We check if your web server enforces its own cipher preference ('I'), and offers ciphers in accordance with the prescribed ordering ('II').

When your web server supports 'Good' ciphers only, this subtest is not applicable as the ordering has no significant security advantage.

I. Server enforced cipher preference: The web server enforces its own cipher preference while negotiating with a web browser, and does not accept any preference of the web browser;

II. Prescribed ordering: Ciphers are offered by the web server in accordance with the prescribed order where 'Good' is preferred over 'Sufficient' over 'Phase out' ciphers.

In the above table with technical details only the first found out of prescribed order algorithm selections are listed.

See 'IT Security Guidelines for Transport Layer Security (TLS) v2.1' from NCSC-NL, guideline B2-5.

We check if the public parameters used in Diffie-Hellman key exchange by your web server are secure.

ECDHE: The security of elliptic curve Diffie-Hellman (ECDHE) ephemeral key exchange depends on the used elliptic curve.
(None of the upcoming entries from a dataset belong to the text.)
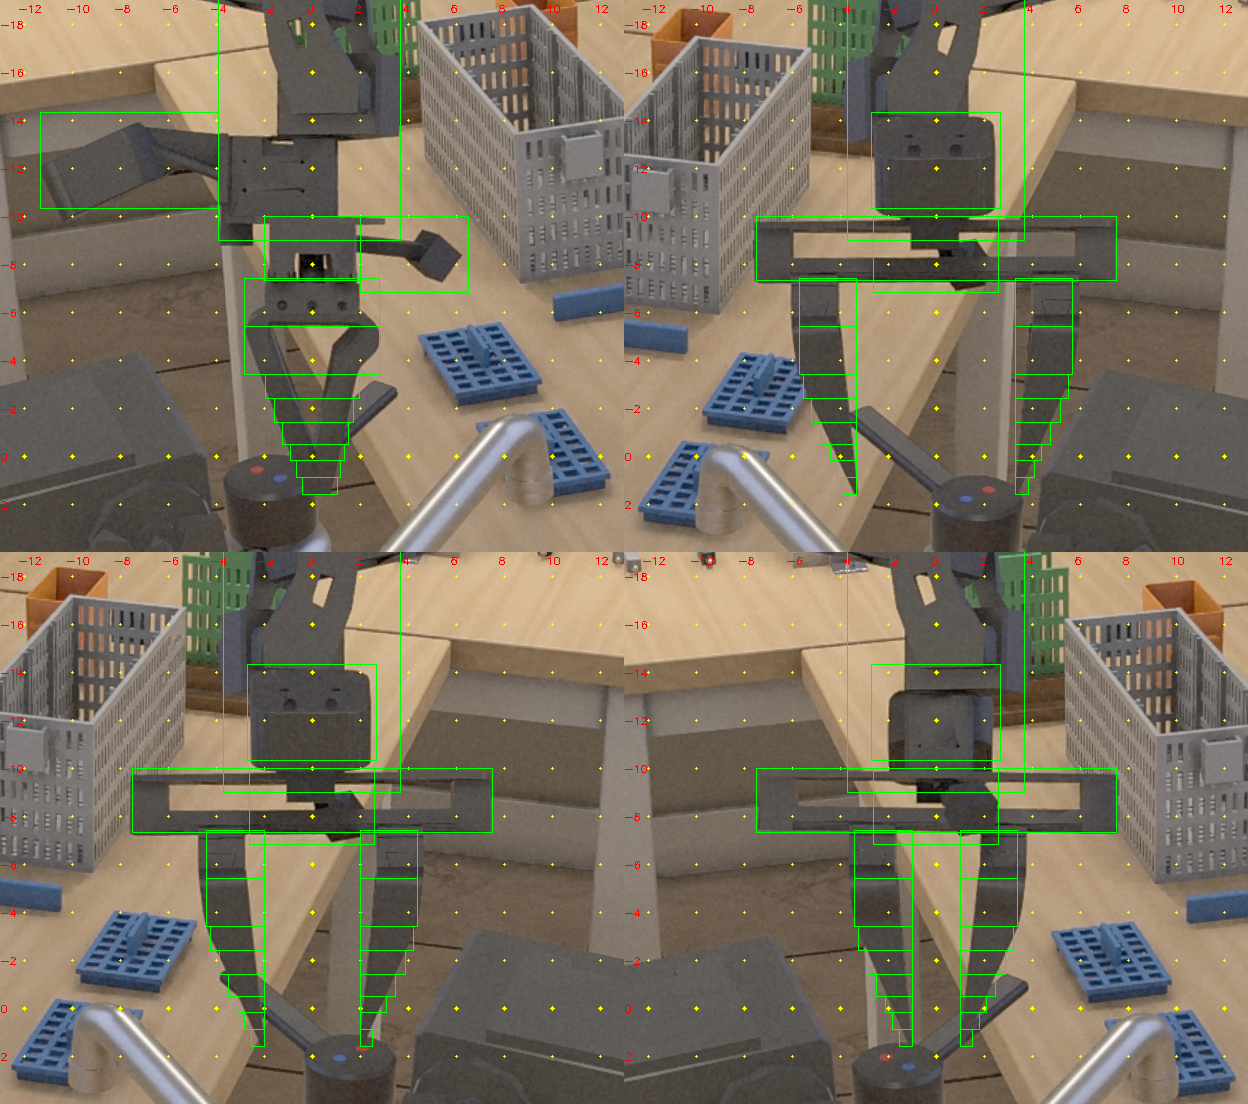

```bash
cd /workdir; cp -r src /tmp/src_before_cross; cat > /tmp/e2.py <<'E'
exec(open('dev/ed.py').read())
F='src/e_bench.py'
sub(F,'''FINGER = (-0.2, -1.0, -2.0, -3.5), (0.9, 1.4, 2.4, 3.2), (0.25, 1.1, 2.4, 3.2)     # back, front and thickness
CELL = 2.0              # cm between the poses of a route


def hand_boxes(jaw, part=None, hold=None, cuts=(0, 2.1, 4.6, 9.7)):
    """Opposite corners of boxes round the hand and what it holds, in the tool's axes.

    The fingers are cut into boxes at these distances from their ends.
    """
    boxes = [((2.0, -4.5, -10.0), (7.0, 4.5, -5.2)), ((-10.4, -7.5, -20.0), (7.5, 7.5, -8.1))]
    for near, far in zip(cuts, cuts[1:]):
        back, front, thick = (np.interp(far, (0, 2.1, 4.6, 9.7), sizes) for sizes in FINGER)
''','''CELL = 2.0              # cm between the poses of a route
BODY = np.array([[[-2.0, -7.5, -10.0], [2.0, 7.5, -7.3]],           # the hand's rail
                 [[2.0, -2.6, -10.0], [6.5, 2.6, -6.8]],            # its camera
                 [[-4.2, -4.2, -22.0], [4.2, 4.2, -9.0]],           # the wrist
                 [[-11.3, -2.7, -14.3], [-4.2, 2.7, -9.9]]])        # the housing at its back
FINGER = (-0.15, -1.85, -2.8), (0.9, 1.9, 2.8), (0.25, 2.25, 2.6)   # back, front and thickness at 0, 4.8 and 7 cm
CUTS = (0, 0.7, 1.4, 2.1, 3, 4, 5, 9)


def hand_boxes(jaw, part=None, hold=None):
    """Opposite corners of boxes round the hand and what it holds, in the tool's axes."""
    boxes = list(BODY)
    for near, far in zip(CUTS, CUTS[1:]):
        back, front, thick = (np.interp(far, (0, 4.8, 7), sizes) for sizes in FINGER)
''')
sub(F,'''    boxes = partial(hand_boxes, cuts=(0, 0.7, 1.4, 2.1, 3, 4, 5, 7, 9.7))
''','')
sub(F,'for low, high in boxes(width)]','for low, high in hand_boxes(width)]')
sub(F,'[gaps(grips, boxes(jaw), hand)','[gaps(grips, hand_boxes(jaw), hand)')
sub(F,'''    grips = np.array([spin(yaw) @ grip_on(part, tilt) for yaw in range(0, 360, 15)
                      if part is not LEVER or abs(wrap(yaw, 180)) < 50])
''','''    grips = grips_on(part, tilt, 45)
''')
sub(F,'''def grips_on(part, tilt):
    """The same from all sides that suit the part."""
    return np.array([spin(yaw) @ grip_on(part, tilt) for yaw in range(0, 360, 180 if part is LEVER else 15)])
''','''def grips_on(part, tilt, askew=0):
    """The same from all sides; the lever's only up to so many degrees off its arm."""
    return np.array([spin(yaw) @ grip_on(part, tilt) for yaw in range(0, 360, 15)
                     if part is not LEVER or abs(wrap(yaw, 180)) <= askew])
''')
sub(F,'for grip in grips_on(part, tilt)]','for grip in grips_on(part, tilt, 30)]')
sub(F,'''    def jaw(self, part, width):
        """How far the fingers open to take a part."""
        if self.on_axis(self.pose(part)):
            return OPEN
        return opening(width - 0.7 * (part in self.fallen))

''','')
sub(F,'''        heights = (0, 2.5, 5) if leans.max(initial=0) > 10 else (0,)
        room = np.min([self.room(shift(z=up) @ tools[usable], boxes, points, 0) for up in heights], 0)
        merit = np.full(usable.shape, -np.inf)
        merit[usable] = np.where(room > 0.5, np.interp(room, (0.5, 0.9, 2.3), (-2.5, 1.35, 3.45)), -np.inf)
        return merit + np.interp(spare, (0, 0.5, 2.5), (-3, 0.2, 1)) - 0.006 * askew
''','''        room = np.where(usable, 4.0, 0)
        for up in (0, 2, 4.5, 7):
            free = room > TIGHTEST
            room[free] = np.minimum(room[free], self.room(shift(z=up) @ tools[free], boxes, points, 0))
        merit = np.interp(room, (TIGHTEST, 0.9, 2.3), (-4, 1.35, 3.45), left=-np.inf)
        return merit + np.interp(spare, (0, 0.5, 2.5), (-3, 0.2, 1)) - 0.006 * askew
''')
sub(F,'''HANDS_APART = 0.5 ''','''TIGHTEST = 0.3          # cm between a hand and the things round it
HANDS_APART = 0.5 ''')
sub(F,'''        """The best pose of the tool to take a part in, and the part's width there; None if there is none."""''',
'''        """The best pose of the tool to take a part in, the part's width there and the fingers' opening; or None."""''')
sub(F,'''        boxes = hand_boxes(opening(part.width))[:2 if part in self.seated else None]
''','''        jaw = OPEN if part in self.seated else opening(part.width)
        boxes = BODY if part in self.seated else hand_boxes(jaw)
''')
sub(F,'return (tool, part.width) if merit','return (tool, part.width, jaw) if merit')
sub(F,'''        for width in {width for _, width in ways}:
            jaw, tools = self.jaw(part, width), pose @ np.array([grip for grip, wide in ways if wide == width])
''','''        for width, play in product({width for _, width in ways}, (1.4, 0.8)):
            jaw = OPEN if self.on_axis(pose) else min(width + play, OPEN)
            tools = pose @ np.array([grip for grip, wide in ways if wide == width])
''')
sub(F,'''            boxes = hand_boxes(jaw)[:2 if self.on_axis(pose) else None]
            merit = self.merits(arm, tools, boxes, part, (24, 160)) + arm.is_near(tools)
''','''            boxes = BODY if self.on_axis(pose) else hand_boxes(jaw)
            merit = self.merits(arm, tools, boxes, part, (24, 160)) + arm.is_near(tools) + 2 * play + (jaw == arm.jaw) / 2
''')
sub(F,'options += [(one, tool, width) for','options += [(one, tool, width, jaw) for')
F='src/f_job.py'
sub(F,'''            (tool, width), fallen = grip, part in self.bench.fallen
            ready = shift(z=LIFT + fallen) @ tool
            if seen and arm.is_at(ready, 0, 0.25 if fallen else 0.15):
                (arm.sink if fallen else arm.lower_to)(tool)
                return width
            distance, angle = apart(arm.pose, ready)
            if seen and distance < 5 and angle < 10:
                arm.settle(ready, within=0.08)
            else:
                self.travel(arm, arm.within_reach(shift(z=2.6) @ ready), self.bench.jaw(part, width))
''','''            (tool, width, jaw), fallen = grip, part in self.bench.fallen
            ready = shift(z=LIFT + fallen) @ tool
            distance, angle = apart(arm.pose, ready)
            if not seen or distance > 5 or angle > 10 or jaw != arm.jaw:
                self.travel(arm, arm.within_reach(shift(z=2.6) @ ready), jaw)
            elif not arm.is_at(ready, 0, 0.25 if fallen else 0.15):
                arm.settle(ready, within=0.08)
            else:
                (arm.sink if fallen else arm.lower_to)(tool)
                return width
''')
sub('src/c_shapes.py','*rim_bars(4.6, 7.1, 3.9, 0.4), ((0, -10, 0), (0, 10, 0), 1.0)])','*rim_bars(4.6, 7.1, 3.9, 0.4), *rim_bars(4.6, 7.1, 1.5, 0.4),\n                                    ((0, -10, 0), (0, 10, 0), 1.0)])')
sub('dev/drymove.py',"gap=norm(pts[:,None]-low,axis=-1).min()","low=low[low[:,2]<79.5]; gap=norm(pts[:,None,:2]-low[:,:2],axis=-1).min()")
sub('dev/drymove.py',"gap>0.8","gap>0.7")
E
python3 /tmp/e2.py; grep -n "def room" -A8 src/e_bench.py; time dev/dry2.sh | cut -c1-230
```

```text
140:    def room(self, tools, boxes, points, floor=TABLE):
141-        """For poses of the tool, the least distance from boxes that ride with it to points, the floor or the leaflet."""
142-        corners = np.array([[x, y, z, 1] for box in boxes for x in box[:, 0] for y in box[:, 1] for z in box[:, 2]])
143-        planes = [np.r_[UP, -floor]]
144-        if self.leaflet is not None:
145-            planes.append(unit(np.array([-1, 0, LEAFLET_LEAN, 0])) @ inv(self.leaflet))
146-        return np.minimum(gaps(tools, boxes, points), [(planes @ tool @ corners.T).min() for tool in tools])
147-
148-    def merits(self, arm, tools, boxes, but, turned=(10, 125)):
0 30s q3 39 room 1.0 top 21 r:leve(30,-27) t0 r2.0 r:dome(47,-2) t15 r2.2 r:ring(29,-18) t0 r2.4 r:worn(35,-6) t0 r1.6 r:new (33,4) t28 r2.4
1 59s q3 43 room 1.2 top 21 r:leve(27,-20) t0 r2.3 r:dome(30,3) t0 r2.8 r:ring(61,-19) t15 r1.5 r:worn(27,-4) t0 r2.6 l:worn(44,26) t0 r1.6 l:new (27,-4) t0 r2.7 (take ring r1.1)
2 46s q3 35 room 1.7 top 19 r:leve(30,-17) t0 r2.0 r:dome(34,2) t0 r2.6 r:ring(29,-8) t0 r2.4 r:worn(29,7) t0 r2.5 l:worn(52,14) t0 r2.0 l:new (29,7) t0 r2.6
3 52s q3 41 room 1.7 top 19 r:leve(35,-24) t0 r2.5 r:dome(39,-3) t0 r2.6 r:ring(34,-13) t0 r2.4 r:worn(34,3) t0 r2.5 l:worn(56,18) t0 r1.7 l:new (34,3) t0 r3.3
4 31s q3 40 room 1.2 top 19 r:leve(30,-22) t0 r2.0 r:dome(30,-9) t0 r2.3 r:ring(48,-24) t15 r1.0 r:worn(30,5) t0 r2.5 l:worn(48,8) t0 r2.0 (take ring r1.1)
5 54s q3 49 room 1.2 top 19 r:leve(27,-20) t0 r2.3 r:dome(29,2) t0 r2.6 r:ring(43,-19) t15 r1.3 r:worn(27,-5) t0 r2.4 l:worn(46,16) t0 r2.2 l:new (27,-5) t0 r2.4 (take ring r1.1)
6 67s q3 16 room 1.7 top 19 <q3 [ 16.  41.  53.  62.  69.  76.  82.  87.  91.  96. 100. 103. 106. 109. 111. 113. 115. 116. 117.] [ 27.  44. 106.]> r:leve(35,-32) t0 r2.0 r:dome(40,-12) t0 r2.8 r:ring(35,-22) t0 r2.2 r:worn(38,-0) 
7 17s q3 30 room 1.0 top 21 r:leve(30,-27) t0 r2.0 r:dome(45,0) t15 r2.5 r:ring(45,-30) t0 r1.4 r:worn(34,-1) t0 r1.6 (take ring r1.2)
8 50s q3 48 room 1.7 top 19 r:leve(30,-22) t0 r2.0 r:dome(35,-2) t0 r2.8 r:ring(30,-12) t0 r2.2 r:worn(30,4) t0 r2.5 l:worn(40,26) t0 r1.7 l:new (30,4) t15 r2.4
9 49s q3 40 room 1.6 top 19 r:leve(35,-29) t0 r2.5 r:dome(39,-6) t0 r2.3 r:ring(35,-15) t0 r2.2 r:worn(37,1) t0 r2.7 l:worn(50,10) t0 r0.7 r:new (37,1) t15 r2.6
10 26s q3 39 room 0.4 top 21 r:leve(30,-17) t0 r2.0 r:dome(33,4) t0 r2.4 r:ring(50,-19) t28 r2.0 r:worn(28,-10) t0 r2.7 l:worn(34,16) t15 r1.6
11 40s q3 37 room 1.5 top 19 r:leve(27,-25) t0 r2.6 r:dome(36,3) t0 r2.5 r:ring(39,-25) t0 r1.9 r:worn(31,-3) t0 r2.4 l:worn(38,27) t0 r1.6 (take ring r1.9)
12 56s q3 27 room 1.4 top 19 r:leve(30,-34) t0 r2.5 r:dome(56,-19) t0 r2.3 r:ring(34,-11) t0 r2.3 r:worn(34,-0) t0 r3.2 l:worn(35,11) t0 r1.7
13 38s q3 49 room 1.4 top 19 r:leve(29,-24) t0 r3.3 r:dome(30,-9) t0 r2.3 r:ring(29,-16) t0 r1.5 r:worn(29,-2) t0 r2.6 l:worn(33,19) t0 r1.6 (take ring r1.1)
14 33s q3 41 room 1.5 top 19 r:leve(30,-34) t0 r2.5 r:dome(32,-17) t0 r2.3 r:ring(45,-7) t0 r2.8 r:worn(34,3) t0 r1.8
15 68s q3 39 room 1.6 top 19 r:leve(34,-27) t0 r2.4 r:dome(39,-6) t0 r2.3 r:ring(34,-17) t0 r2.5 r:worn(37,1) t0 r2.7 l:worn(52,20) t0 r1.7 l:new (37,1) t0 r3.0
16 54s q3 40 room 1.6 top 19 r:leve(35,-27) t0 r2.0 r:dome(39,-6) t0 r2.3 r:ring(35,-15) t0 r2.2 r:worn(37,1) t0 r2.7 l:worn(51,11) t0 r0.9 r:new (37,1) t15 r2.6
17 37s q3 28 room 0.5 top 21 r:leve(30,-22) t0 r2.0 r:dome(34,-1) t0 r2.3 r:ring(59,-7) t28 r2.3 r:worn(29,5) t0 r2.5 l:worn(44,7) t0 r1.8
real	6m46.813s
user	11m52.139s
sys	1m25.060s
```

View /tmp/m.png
We check if the bit-length of the used elliptic curves is a least 224 bits. Currently we are not able to check the elliptic curve name.

DHE: The security of Diffie-Hellman Ephemeral (DHE) key exchange depends on the lengths of the public and secret keys used within the chosen finite field group. We test if your DHE public key material uses one of the predefined finite field groups that are specified in RFC 7919. Self-generated groups are 'Insufficient'.

The larger key sizes required for the use of DHE come with a performance penalty. Carefully evaluate and use ECDHE instead of DHE if you can.

RSA as an alternative: Besides ECDHE and DHE, RSA can be used for key exchange. However, it is at risk of becoming insufficiently secure (current status 'phase out'). The RSA public parameters are tested in the subtest 'Public key of certificate'. Note that RSA is considered as 'good' for certificate verification.

See 'IT Security Guidelines for Transport Layer Security (TLS) v2.1' from NCSC-NL, guideline B5-1 and table 9 for ECDHE, and guideline B6-1 and table 10 for DHE (in English).

Elliptic curve for ECDHE

• Good: secp384r1, secp256r1, x448, and x25519
• Phase out: secp224r1
• Insufficient: Other curves

Finite field group for DHE

• Sufficient:

  • ffdhe4096 (RFC 7919)
    sha256 checksum: 64852d6890ff9e62eecd1ee89c72af9af244dfef5b853bcedea3dfd7aade22b3
  • ffdhe3072 (RFC 7919)
    sha256 checksum: c410cc9c4fd85d2c109f7ebe5930ca5304a52927c0ebcb1a11c5cf6b2386bbab
  • Note that we also test for ffdhe8192 and ffdhe6144. However their limited gain in security rarely outweighs the loss in performance.

• Phase out:

  • ffdhe2048 (RFC 7919)
    sha256 checksum: 9ba6429597aeed2d8617a7705b56e96d044f64b07971659382e426675105654b

• Insufficient: Other groups

Note: the above names are based on the IANA naming conventions. Sometimes alternative names are used to refer to the same curves, like prime256v1 (ANSI) and NIST P-256 for secp256r1.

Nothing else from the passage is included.